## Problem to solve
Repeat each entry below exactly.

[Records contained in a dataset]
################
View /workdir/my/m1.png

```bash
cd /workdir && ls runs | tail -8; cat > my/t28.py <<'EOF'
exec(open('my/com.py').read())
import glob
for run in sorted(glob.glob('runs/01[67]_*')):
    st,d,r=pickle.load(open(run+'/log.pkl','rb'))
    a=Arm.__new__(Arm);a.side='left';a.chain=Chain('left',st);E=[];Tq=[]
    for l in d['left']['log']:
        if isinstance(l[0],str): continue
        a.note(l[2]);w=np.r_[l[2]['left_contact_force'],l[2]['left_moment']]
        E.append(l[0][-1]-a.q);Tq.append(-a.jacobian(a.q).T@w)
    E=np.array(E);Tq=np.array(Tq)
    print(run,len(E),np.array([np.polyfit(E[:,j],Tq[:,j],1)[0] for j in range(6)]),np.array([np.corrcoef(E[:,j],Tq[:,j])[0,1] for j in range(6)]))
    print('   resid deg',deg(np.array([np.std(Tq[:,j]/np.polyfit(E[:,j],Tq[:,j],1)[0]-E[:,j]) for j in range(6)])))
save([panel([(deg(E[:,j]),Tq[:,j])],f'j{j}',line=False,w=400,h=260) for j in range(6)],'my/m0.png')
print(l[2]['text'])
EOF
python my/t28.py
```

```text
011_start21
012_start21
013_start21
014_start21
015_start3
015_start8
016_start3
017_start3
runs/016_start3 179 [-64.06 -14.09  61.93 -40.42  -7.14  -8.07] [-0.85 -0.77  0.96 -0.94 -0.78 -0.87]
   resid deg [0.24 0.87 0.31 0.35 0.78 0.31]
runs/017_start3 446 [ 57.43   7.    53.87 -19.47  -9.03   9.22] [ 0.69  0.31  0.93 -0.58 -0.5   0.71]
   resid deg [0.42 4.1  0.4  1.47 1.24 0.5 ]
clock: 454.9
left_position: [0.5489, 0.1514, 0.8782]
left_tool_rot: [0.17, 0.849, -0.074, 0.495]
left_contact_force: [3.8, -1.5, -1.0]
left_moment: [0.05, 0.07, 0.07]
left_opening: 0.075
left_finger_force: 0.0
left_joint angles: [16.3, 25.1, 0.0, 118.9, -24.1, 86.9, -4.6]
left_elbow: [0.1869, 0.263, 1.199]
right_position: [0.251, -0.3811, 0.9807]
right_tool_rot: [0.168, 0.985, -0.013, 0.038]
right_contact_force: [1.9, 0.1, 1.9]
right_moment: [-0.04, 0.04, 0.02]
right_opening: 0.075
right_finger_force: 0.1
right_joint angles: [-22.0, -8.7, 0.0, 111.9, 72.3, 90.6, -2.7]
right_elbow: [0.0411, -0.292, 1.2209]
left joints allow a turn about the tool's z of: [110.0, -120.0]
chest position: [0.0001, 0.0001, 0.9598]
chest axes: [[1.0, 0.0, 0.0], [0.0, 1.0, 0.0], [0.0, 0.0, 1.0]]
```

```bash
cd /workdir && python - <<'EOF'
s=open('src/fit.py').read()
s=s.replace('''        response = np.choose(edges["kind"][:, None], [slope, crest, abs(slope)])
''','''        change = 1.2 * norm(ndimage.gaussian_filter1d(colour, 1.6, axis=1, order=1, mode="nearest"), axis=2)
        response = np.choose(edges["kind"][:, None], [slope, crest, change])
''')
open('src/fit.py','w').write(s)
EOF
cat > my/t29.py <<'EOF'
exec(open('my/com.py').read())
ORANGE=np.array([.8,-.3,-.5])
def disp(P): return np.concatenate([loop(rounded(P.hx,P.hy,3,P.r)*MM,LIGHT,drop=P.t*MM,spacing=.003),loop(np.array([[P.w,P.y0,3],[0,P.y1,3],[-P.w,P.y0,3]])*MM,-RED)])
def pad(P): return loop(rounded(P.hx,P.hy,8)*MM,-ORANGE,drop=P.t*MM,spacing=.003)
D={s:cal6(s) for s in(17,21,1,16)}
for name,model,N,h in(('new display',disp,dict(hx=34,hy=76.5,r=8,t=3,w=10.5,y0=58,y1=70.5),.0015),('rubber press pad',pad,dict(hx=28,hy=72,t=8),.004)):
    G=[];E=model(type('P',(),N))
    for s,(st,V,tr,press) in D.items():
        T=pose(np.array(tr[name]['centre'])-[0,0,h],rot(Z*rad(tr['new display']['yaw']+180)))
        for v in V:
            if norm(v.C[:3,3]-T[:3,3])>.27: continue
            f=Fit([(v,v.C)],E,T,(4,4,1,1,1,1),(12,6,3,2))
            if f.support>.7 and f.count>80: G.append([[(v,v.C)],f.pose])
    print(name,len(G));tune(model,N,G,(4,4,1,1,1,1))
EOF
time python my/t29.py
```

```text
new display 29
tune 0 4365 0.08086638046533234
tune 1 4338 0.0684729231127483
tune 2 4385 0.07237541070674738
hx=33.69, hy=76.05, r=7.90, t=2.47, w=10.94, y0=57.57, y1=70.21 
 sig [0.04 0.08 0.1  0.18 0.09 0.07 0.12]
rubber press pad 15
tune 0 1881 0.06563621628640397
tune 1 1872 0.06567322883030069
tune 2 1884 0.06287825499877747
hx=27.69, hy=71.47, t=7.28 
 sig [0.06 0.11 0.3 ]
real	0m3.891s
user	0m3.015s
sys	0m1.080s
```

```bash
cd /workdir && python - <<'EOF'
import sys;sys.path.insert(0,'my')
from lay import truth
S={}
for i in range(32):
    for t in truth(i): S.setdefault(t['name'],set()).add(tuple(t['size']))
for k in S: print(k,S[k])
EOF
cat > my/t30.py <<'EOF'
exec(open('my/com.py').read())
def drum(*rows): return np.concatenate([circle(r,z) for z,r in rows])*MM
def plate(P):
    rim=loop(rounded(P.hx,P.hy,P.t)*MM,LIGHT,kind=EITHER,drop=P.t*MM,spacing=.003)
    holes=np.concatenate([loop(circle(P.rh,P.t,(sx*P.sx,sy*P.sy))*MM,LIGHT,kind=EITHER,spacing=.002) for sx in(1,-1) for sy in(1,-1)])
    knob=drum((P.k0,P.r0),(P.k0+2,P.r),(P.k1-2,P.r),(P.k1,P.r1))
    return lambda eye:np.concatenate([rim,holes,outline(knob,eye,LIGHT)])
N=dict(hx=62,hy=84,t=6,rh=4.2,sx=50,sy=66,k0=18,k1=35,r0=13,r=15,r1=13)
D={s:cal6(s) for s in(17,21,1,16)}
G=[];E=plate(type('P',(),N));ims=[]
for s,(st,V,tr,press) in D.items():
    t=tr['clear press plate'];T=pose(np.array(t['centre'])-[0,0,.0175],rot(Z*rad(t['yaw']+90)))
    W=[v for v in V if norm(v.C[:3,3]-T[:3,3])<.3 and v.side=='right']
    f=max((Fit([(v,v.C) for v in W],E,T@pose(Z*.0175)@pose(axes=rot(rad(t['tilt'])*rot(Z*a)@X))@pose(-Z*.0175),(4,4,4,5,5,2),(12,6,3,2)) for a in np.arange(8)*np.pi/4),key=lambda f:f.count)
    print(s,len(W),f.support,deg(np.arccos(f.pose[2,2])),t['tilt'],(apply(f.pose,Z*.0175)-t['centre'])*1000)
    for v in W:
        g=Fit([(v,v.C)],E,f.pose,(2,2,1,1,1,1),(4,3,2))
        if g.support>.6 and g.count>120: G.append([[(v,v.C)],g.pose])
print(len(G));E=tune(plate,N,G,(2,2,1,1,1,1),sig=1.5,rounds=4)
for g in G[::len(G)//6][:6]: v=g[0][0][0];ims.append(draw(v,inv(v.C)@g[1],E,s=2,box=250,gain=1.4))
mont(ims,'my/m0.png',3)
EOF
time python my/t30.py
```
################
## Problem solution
View /workdir/my/m1.png

```bash
cd /workdir && ls runs | tail -8; cat > my/t28.py <<'EOF'
exec(open('my/com.py').read())
import glob
for run in sorted(glob.glob('runs/01[67]_*')):
    st,d,r=pickle.load(open(run+'/log.pkl','rb'))
    a=Arm.__new__(Arm);a.side='left';a.chain=Chain('left',st);E=[];Tq=[]
    for l in d['left']['log']:
        if isinstance(l[0],str): continue
        a.note(l[2]);w=np.r_[l[2]['left_contact_force'],l[2]['left_moment']]
        E.append(l[0][-1]-a.q);Tq.append(-a.jacobian(a.q).T@w)
    E=np.array(E);Tq=np.array(Tq)
    print(run,len(E),np.array([np.polyfit(E[:,j],Tq[:,j],1)[0] for j in range(6)]),np.array([np.corrcoef(E[:,j],Tq[:,j])[0,1] for j in range(6)]))
    print('   resid deg',deg(np.array([np.std(Tq[:,j]/np.polyfit(E[:,j],Tq[:,j],1)[0]-E[:,j]) for j in range(6)])))
save([panel([(deg(E[:,j]),Tq[:,j])],f'j{j}',line=False,w=400,h=260) for j in range(6)],'my/m0.png')
print(l[2]['text'])
EOF
python my/t28.py
```

```text
011_start21
012_start21
013_start21
014_start21
015_start3
015_start8
016_start3
017_start3
runs/016_start3 179 [-64.06 -14.09  61.93 -40.42  -7.14  -8.07] [-0.85 -0.77  0.96 -0.94 -0.78 -0.87]
   resid deg [0.24 0.87 0.31 0.35 0.78 0.31]
runs/017_start3 446 [ 57.43   7.    53.87 -19.47  -9.03   9.22] [ 0.69  0.31  0.93 -0.58 -0.5   0.71]
   resid deg [0.42 4.1  0.4  1.47 1.24 0.5 ]
clock: 454.9
left_position: [0.5489, 0.1514, 0.8782]
left_tool_rot: [0.17, 0.849, -0.074, 0.495]
left_contact_force: [3.8, -1.5, -1.0]
left_moment: [0.05, 0.07, 0.07]
left_opening: 0.075
left_finger_force: 0.0
left_joint angles: [16.3, 25.1, 0.0, 118.9, -24.1, 86.9, -4.6]
left_elbow: [0.1869, 0.263, 1.199]
right_position: [0.251, -0.3811, 0.9807]
right_tool_rot: [0.168, 0.985, -0.013, 0.038]
right_contact_force: [1.9, 0.1, 1.9]
right_moment: [-0.04, 0.04, 0.02]
right_opening: 0.075
right_finger_force: 0.1
right_joint angles: [-22.0, -8.7, 0.0, 111.9, 72.3, 90.6, -2.7]
right_elbow: [0.0411, -0.292, 1.2209]
left joints allow a turn about the tool's z of: [110.0, -120.0]
chest position: [0.0001, 0.0001, 0.9598]
chest axes: [[1.0, 0.0, 0.0], [0.0, 1.0, 0.0], [0.0, 0.0, 1.0]]
```

```bash
cd /workdir && python - <<'EOF'
s=open('src/fit.py').read()
s=s.replace('''        response = np.choose(edges["kind"][:, None], [slope, crest, abs(slope)])
''','''        change = 1.2 * norm(ndimage.gaussian_filter1d(colour, 1.6, axis=1, order=1, mode="nearest"), axis=2)
        response = np.choose(edges["kind"][:, None], [slope, crest, change])
''')
open('src/fit.py','w').write(s)
EOF
cat > my/t29.py <<'EOF'
exec(open('my/com.py').read())
ORANGE=np.array([.8,-.3,-.5])
def disp(P): return np.concatenate([loop(rounded(P.hx,P.hy,3,P.r)*MM,LIGHT,drop=P.t*MM,spacing=.003),loop(np.array([[P.w,P.y0,3],[0,P.y1,3],[-P.w,P.y0,3]])*MM,-RED)])
def pad(P): return loop(rounded(P.hx,P.hy,8)*MM,-ORANGE,drop=P.t*MM,spacing=.003)
D={s:cal6(s) for s in(17,21,1,16)}
for name,model,N,h in(('new display',disp,dict(hx=34,hy=76.5,r=8,t=3,w=10.5,y0=58,y1=70.5),.0015),('rubber press pad',pad,dict(hx=28,hy=72,t=8),.004)):
    G=[];E=model(type('P',(),N))
    for s,(st,V,tr,press) in D.items():
        T=pose(np.array(tr[name]['centre'])-[0,0,h],rot(Z*rad(tr['new display']['yaw']+180)))
        for v in V:
            if norm(v.C[:3,3]-T[:3,3])>.27: continue
            f=Fit([(v,v.C)],E,T,(4,4,1,1,1,1),(12,6,3,2))
            if f.support>.7 and f.count>80: G.append([[(v,v.C)],f.pose])
    print(name,len(G));tune(model,N,G,(4,4,1,1,1,1))
EOF
time python my/t29.py
```

```text
new display 29
tune 0 4365 0.08086638046533234
tune 1 4338 0.0684729231127483
tune 2 4385 0.07237541070674738
hx=33.69, hy=76.05, r=7.90, t=2.47, w=10.94, y0=57.57, y1=70.21 
 sig [0.04 0.08 0.1  0.18 0.09 0.07 0.12]
rubber press pad 15
tune 0 1881 0.06563621628640397
tune 1 1872 0.06567322883030069
tune 2 1884 0.06287825499877747
hx=27.69, hy=71.47, t=7.28 
 sig [0.06 0.11 0.3 ]
real	0m3.891s
user	0m3.015s
sys	0m1.080s
```

```bash
cd /workdir && python - <<'EOF'
import sys;sys.path.insert(0,'my')
from lay import truth
S={}
for i in range(32):
    for t in truth(i): S.setdefault(t['name'],set()).add(tuple(t['size']))
for k in S: print(k,S[k])
EOF
cat > my/t30.py <<'EOF'
exec(open('my/com.py').read())
def drum(*rows): return np.concatenate([circle(r,z) for z,r in rows])*MM
def plate(P):
    rim=loop(rounded(P.hx,P.hy,P.t)*MM,LIGHT,kind=EITHER,drop=P.t*MM,spacing=.003)
    holes=np.concatenate([loop(circle(P.rh,P.t,(sx*P.sx,sy*P.sy))*MM,LIGHT,kind=EITHER,spacing=.002) for sx in(1,-1) for sy in(1,-1)])
    knob=drum((P.k0,P.r0),(P.k0+2,P.r),(P.k1-2,P.r),(P.k1,P.r1))
    return lambda eye:np.concatenate([rim,holes,outline(knob,eye,LIGHT)])
N=dict(hx=62,hy=84,t=6,rh=4.2,sx=50,sy=66,k0=18,k1=35,r0=13,r=15,r1=13)
D={s:cal6(s) for s in(17,21,1,16)}
G=[];E=plate(type('P',(),N));ims=[]
for s,(st,V,tr,press) in D.items():
    t=tr['clear press plate'];T=pose(np.array(t['centre'])-[0,0,.0175],rot(Z*rad(t['yaw']+90)))
    W=[v for v in V if norm(v.C[:3,3]-T[:3,3])<.3 and v.side=='right']
    f=max((Fit([(v,v.C) for v in W],E,T@pose(Z*.0175)@pose(axes=rot(rad(t['tilt'])*rot(Z*a)@X))@pose(-Z*.0175),(4,4,4,5,5,2),(12,6,3,2)) for a in np.arange(8)*np.pi/4),key=lambda f:f.count)
    print(s,len(W),f.support,deg(np.arccos(f.pose[2,2])),t['tilt'],(apply(f.pose,Z*.0175)-t['centre'])*1000)
    for v in W:
        g=Fit([(v,v.C)],E,f.pose,(2,2,1,1,1,1),(4,3,2))
        if g.support>.6 and g.count>120: G.append([[(v,v.C)],g.pose])
print(len(G));E=tune(plate,N,G,(2,2,1,1,1,1),sig=1.5,rounds=4)
for g in G[::len(G)//6][:6]: v=g[0][0][0];ims.append(draw(v,inv(v.C)@g[1],E,s=2,box=250,gain=1.4))
mont(ims,'my/m0.png',3)
EOF
time python my/t30.py
```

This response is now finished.